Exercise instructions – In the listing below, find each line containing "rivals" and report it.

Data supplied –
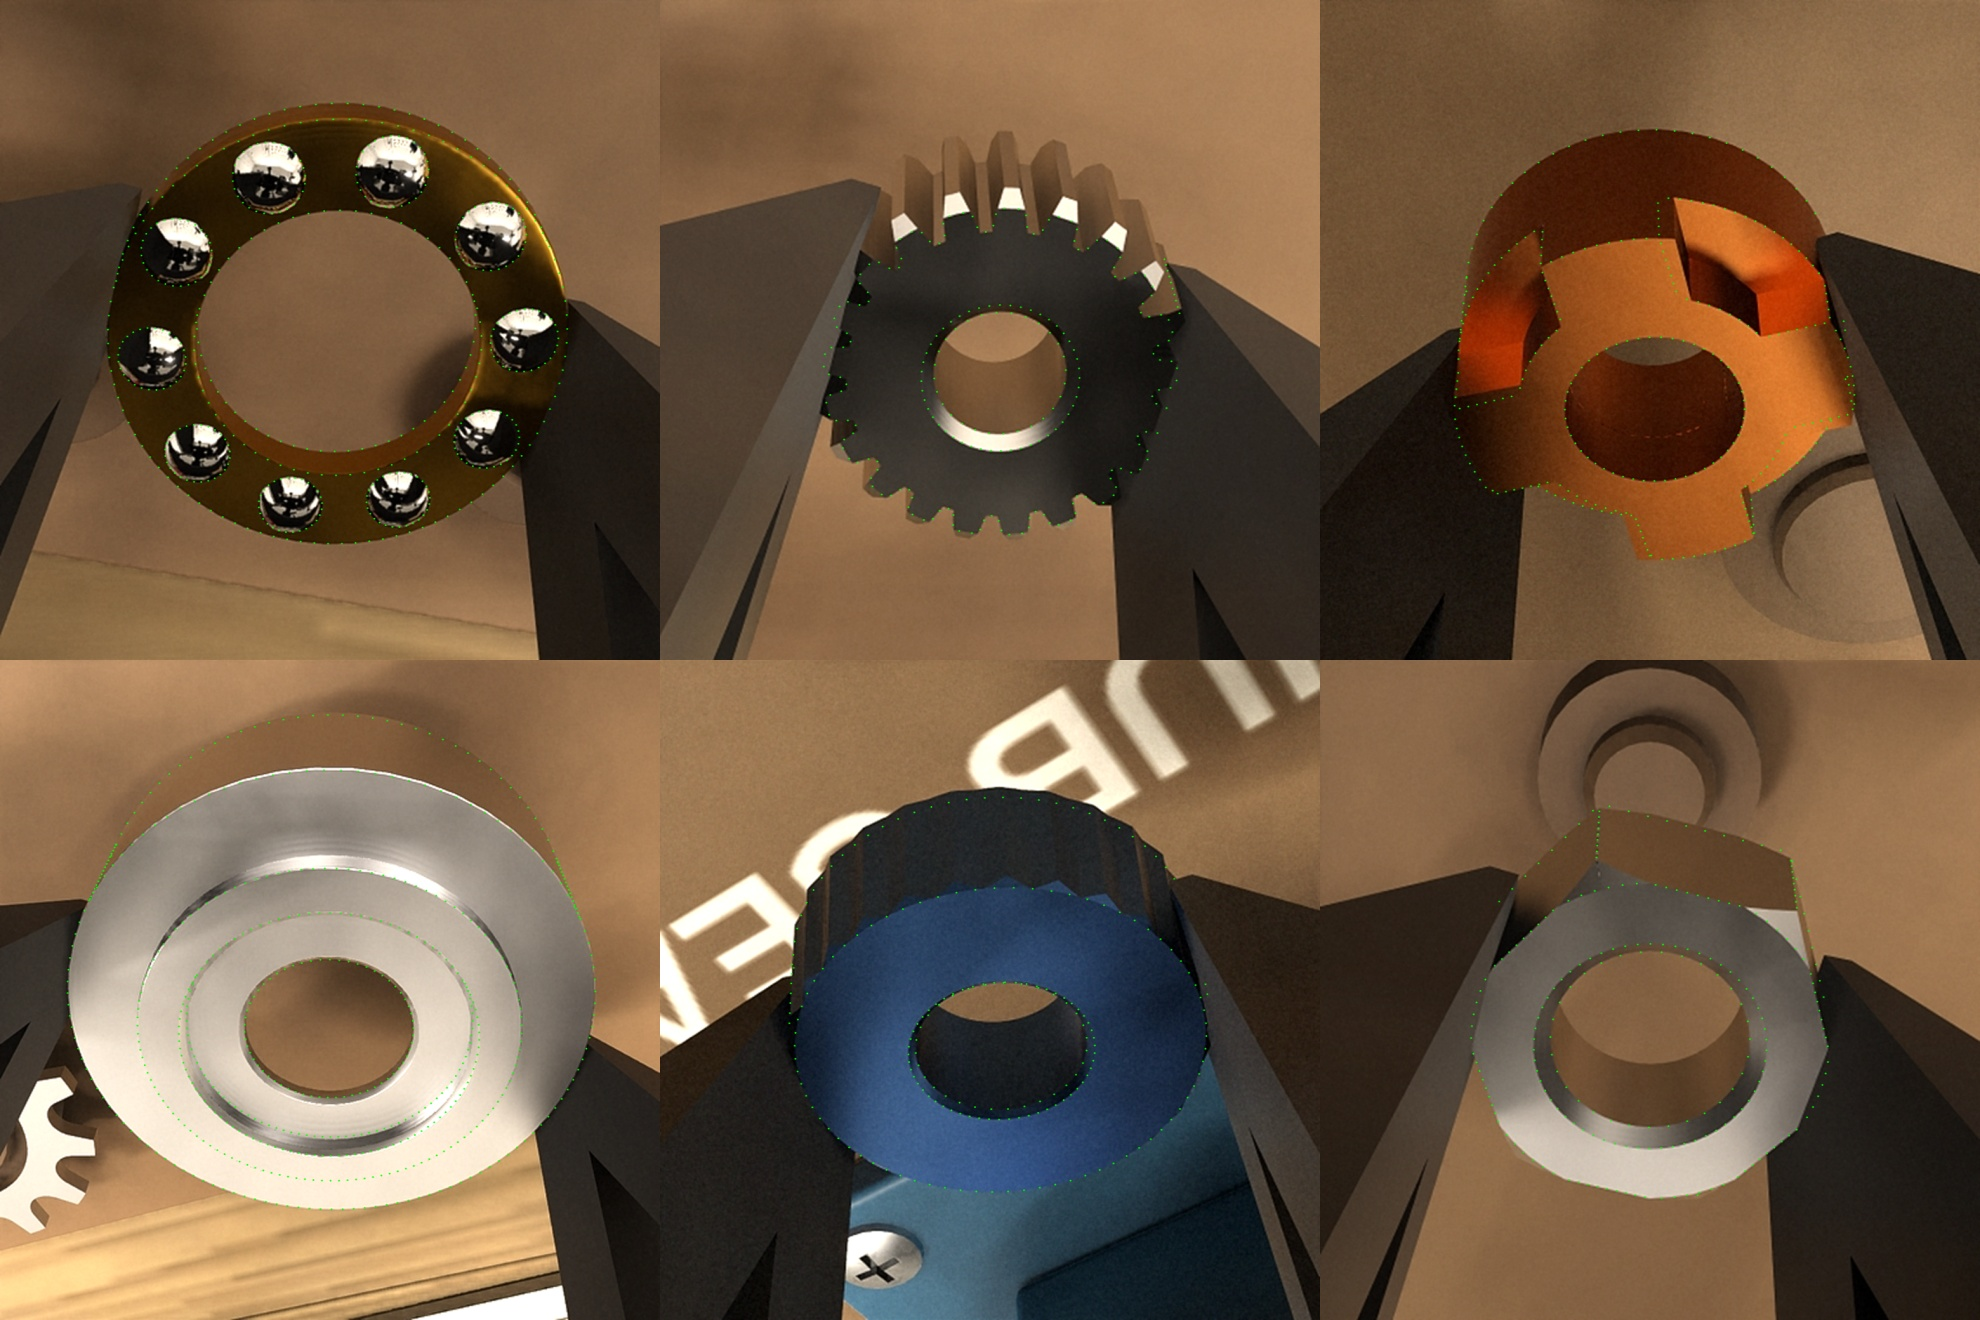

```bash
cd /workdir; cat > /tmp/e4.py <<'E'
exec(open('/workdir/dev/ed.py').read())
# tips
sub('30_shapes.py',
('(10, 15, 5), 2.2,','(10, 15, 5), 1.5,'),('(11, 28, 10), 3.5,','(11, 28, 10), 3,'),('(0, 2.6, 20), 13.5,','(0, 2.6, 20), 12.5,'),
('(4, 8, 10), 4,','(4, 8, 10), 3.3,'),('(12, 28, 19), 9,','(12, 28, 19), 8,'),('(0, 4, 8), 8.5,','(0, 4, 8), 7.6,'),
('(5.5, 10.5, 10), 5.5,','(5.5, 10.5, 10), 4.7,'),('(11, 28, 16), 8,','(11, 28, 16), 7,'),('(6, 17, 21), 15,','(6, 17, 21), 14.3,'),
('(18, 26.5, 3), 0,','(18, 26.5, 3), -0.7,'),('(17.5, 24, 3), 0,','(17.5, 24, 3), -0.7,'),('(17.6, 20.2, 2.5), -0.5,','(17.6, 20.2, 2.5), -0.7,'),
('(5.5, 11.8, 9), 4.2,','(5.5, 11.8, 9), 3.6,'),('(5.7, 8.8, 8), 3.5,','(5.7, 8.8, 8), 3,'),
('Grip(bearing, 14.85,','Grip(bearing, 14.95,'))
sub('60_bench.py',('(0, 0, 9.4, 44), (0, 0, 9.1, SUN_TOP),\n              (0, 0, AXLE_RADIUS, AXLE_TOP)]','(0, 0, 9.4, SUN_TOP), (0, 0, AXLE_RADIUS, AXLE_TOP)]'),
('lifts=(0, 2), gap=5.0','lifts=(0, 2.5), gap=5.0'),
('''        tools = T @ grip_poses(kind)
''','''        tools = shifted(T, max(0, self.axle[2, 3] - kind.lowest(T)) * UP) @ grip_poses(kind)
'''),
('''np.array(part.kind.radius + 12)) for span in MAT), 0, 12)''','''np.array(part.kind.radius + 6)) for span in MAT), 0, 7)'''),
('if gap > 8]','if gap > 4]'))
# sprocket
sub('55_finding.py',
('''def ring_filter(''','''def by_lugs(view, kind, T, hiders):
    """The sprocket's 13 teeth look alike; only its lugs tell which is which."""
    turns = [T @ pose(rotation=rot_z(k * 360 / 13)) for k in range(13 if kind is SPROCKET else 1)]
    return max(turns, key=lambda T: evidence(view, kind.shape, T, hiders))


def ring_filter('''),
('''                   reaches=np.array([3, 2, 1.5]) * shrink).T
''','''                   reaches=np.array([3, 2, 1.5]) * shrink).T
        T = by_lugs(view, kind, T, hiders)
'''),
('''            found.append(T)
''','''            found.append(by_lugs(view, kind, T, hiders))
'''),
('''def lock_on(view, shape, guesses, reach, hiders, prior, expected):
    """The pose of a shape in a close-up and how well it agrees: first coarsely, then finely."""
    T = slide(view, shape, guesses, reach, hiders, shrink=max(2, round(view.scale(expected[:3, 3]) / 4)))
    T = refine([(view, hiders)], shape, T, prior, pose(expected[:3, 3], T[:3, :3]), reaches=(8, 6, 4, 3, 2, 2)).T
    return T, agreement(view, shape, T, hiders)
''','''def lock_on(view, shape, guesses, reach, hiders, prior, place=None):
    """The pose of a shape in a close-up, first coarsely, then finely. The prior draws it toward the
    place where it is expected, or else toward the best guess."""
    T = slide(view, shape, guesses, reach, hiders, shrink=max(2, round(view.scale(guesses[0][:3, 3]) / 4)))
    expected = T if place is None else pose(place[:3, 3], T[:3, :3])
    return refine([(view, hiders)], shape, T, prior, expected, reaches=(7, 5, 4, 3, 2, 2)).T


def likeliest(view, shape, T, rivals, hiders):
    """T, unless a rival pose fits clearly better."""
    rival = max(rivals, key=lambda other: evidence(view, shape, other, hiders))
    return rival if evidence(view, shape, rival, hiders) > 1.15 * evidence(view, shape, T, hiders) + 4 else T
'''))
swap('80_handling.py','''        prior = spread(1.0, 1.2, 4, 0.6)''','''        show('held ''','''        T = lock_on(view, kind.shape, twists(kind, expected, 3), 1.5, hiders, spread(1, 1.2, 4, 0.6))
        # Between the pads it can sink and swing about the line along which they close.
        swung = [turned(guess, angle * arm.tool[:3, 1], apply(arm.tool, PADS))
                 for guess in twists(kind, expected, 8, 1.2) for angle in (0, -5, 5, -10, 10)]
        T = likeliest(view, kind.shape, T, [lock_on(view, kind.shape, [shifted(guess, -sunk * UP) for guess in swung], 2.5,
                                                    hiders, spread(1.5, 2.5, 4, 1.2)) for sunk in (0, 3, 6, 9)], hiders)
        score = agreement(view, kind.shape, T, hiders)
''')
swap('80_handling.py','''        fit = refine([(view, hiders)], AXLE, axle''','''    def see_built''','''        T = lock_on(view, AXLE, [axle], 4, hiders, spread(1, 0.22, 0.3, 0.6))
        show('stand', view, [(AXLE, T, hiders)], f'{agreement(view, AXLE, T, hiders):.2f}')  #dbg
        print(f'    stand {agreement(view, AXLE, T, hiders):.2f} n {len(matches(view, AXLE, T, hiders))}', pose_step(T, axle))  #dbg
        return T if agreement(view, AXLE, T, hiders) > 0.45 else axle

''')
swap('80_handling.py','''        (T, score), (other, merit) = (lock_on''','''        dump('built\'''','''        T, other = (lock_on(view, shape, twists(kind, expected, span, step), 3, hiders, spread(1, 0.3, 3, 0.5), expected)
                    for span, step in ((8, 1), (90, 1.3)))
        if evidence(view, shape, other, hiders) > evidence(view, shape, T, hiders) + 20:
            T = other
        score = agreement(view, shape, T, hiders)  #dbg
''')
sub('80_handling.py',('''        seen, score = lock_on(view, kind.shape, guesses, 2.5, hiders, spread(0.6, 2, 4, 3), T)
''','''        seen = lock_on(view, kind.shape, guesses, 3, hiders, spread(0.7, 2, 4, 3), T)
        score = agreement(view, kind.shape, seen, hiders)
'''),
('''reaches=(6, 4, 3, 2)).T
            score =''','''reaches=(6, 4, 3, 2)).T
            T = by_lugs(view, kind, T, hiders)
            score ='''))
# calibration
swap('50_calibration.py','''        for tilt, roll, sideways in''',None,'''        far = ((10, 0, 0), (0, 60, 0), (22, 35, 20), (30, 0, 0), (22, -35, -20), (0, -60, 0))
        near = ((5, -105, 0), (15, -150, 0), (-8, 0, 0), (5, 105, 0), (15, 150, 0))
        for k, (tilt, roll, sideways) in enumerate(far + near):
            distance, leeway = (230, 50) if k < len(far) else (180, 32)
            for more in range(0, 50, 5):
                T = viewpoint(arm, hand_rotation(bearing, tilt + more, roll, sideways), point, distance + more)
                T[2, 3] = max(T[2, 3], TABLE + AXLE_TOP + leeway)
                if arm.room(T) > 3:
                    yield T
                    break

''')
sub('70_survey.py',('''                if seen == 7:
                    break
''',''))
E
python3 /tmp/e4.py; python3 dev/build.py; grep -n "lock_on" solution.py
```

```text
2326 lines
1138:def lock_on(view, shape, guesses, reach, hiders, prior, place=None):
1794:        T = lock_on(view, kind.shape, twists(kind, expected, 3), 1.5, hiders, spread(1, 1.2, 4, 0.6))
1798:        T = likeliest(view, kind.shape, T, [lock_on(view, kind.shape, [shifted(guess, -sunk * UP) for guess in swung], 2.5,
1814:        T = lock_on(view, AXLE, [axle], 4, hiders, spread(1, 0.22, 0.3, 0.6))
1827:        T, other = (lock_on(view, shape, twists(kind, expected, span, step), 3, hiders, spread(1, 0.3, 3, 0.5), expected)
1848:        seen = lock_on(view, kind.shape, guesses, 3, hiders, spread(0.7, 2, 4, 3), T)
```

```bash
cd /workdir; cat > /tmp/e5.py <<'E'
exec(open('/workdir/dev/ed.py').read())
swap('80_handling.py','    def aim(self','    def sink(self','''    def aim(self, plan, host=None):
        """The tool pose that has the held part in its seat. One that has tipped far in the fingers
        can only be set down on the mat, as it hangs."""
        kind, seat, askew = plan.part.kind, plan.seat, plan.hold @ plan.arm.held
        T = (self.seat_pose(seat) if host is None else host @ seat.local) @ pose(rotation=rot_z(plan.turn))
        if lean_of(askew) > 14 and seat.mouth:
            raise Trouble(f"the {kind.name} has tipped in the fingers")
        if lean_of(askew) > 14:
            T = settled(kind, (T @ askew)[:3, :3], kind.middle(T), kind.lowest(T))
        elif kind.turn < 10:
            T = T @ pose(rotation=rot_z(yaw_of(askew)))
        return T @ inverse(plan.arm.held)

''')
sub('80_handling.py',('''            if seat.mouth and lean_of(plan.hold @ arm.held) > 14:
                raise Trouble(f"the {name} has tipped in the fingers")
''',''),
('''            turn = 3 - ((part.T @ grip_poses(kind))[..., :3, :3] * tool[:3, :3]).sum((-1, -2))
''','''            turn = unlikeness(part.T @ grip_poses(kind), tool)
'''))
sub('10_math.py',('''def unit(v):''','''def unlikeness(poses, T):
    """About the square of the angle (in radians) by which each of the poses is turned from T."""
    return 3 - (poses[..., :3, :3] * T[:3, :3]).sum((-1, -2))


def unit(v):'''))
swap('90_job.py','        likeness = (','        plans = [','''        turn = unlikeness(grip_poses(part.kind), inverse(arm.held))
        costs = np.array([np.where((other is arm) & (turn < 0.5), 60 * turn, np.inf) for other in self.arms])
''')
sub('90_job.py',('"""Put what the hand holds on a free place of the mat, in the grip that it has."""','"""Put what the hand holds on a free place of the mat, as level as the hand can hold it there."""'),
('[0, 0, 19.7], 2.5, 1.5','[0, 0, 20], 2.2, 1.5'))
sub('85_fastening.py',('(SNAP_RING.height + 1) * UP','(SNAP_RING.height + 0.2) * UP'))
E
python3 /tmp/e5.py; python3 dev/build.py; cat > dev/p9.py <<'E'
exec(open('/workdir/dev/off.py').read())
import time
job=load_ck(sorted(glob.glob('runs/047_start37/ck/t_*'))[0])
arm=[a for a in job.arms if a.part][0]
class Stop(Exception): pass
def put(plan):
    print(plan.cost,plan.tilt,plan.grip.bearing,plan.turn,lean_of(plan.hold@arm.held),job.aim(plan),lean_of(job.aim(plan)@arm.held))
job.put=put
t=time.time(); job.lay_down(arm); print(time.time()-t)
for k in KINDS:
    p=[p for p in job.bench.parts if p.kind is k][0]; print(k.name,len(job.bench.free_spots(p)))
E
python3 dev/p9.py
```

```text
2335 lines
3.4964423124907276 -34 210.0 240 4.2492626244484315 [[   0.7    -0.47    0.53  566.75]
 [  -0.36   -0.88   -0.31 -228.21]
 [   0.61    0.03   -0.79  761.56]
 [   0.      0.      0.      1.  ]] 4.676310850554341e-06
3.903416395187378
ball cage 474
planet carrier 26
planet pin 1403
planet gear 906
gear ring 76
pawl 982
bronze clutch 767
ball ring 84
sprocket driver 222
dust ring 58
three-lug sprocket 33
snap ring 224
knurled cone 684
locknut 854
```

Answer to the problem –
def likeliest(view, shape, T, rivals, hiders):
    rival = max(rivals, key=lambda other: evidence(view, shape, other, hiders))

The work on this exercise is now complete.